China is the largest producer of active pharmaceutical ingredients; however, coincidentally China, the major manufacturing hubs for APIs was the same same as regions most affected by the viral outbreak. This includes Hubei and Zhejiang provinces. They are host to over more than 100 manufacturing and production sites.
This resulted in disruption of supply chains and backlogging and volatility as the markets were not being cleared due to exogenous factors as a result of the pandemic.
Latest Technologies in API Market
There are several emerging technologies in the API market. Primarily it is Quality by Design (QbD). Quality by Design facilitates the evaluation of process design and performance with meaningful insight on risk mitigation and understanding of the risk.
Greater operational reliability provided by Quality by Design technology ensures reducest regulatory risk and lowers cost.
The second is Particle Engineering technology in the API industry. Approved API used in solid oral dosage comprises of particles matching critical quality attributes which enable a patient to realize therapeutic effects of a formulated product. In cases where API doesn’t affect the intended change, formulators may look for modifications of APIs. For instance, micronizing the APIs to increase the surface area and dissolution rate is an example of the above.
Finally, it is Continous Process Engineering in API Manufacturing. The conventional approach to API manufacturing relies on batch operations mainly. However, manufacturers are finding it cost-effective and sustainable in the long run to employ continuous process engineering in the manufacturing of APIs.

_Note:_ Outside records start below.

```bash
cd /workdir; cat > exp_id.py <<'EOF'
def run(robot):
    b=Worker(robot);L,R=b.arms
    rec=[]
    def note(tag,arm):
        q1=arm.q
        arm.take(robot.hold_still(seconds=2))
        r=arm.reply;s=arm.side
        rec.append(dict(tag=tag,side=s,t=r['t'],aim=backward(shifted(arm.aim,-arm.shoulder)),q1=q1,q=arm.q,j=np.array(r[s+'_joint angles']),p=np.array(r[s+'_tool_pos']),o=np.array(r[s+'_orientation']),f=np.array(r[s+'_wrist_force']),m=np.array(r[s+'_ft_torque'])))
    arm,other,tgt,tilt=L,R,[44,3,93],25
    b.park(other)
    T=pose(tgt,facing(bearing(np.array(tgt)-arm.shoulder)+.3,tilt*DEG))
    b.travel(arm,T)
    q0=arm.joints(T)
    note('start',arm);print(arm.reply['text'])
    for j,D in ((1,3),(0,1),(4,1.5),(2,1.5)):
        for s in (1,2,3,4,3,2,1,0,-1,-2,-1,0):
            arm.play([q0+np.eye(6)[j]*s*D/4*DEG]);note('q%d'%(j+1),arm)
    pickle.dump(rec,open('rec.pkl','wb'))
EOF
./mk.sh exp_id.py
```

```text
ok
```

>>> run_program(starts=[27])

Challenges Facing API Manufacturers
Several problems are facing the global API markets. Primarily, global API markets are observing an upward trend in the cost of crucial manufacturing inputs like energy, raw materials, and labour. It threatens small API manufacturers their livelihood and is facilitating a transition from a desirable perfect competition market structure to an oligopolistic market structure which may reduce the end consumer welfare.
Second, many producers have had to reduce their base costs to stay competitive which eat up their profit margin and also adversely affects their allocation for purposes like research and development.
Finally, inherent volatility in the industry is causing many firms to seek out tacit collusion with other firms so that they can weather the storm of price volatility. Hence they seek out strong and sustainable partners.